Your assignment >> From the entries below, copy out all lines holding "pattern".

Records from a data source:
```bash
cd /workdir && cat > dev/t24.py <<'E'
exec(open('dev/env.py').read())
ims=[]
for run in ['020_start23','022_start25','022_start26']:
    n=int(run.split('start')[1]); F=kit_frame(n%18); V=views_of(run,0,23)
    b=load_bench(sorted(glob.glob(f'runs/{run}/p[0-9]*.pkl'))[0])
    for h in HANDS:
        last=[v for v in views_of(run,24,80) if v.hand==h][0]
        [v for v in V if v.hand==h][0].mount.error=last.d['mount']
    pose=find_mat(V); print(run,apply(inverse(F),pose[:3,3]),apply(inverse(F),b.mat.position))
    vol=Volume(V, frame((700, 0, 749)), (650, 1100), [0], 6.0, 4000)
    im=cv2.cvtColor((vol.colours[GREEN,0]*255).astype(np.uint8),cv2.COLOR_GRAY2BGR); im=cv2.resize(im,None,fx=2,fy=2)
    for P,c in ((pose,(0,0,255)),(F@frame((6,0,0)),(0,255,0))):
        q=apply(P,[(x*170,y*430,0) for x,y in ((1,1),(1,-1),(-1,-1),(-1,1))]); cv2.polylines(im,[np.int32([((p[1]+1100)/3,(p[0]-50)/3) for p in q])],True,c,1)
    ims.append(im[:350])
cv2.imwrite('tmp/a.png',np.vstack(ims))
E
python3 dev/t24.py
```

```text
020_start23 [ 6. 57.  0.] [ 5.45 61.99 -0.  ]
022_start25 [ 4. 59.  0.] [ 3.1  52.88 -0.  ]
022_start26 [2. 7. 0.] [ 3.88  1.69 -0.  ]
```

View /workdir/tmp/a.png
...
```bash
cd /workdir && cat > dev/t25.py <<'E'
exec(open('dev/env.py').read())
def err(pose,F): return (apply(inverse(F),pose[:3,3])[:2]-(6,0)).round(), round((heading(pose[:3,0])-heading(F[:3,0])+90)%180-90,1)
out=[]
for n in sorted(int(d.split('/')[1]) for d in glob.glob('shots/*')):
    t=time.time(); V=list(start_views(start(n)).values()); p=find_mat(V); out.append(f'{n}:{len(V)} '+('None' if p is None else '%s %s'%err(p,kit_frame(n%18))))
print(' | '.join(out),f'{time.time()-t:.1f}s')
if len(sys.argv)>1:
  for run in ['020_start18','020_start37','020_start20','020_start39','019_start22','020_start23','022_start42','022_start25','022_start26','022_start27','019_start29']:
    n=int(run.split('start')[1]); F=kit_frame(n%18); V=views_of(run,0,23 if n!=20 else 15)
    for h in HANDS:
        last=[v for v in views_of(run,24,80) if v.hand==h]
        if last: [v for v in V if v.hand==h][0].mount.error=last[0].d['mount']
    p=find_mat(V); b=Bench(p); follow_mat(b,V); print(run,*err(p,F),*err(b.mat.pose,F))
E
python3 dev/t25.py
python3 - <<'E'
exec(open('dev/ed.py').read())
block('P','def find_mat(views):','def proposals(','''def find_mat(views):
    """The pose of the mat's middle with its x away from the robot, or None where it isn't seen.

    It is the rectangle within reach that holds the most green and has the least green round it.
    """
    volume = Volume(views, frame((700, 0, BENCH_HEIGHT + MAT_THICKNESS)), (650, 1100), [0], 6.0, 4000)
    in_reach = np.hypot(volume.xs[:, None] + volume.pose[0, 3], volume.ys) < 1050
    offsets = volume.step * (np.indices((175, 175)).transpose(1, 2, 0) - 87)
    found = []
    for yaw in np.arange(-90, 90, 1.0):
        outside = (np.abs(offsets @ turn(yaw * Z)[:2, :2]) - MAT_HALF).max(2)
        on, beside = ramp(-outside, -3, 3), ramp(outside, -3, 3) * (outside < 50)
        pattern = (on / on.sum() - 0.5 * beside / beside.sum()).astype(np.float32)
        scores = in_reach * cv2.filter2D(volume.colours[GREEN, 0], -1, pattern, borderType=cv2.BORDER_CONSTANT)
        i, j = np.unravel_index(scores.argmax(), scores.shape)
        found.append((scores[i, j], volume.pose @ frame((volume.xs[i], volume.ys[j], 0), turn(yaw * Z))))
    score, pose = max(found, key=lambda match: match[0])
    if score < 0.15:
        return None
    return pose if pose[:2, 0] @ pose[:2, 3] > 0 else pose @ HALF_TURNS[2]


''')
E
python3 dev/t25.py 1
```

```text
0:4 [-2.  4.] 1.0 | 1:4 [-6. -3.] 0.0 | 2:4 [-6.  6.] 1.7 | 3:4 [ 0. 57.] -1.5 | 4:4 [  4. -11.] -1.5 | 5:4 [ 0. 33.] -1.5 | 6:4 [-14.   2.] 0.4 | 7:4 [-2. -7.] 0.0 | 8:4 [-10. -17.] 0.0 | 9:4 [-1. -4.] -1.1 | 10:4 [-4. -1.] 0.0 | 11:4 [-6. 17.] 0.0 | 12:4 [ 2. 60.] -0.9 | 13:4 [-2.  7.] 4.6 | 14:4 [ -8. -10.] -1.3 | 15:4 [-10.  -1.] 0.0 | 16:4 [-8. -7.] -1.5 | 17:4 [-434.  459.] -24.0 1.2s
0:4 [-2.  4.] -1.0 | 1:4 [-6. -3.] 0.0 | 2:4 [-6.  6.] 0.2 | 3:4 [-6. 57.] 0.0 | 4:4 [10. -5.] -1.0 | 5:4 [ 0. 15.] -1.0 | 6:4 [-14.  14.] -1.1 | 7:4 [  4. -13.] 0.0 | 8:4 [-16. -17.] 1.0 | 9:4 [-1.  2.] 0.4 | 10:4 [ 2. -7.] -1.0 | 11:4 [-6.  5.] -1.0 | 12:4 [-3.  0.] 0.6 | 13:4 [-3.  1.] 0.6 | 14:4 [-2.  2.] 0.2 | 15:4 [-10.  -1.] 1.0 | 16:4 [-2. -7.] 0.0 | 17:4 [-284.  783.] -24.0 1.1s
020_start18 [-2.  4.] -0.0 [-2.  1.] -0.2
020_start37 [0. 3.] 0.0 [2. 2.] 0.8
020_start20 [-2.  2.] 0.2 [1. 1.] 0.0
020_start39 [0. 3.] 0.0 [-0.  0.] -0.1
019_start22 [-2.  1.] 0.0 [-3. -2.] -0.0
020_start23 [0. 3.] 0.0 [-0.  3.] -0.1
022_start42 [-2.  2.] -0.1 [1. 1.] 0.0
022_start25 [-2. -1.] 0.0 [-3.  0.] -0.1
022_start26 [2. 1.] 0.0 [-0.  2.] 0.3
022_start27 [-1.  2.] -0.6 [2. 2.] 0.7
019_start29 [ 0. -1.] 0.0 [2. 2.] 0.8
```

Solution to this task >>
        pattern = (on / on.sum() - 0.5 * beside / beside.sum()).astype(np.float32)
        scores = in_reach * cv2.filter2D(volume.colours[GREEN, 0], -1, pattern, borderType=cv2.BORDER_CONSTANT)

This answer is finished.